- Born: 1827 Mayagüez, Puerto Rico
- Died: 1899 (aged 71–72) Ponce, Puerto Rico
- Occupation: lawyer banker
- Known for: Co-founder of Banco Crédito y Ahorro Ponceño
- Spouse: Eufemia Capó Ortiz de la Renta Bermudas
- Children: Pedro Juan Parra Capó Francisco Parra Capó

= Francisco Parra Duperón =

Puerto Rican lawyer

Francisco Parra Duperón (1827–1899) born in Mayagüez, Puerto Rico, was a lawyer and banker. He became a lawyer at a young age and moved from Mayagüez to Ponce, Puerto Rico, where he established his law practice.
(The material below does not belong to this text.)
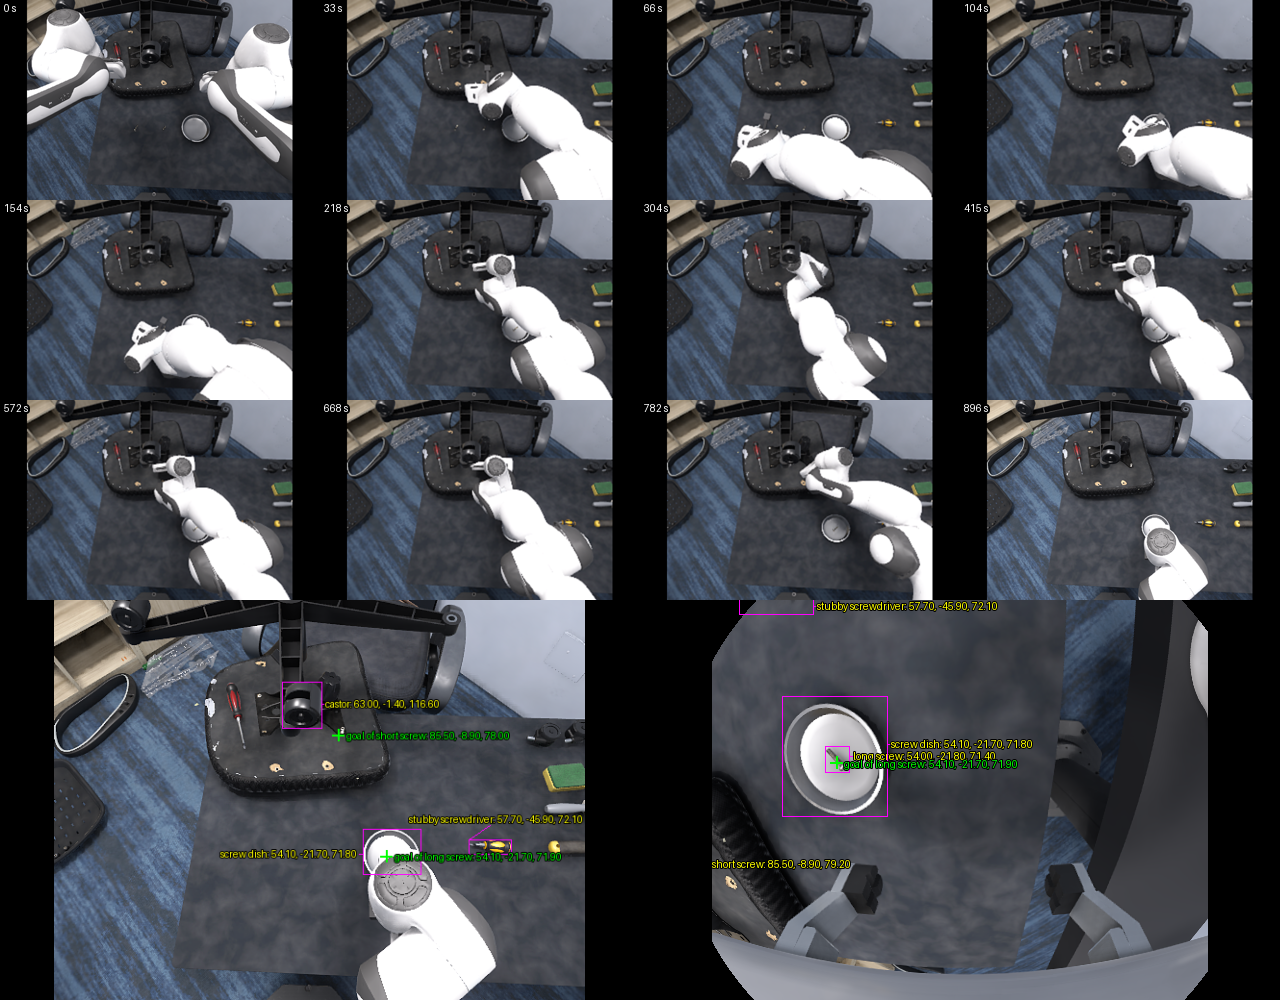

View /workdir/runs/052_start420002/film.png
He was also one of the founders of the Banco Crédito y Ahorro Ponceño, and he was the bank's first president from 1895 until 1896. Teatro La Perla, was built in May 1864 under his initiative and that of Pedro Garriga.

==Legacy==
The city of Ponce honored him by naming part of Puerto Rico Highway 133 "Francisco Parra Duperon Street" in his honor. There is also a school in Barrio Canas named in his honor.

==Personal life==
Parra Duperon married Eufemia Capó Ortiz de la Renta Bermudas and they had two children, Pedro Juan Parra Capó and Francisco Parra Capó. Pedro Juan became captain of the Seventh Brigade of the Ponce Municipal Fire Corps in 1899, while Francisco became mayor of the city of Ponce.

==Death==
Died on September 25, 1899, in Ponce, Puerto Rico. He was buried at Panteón Nacional Román Baldorioty de Castro in Ponce.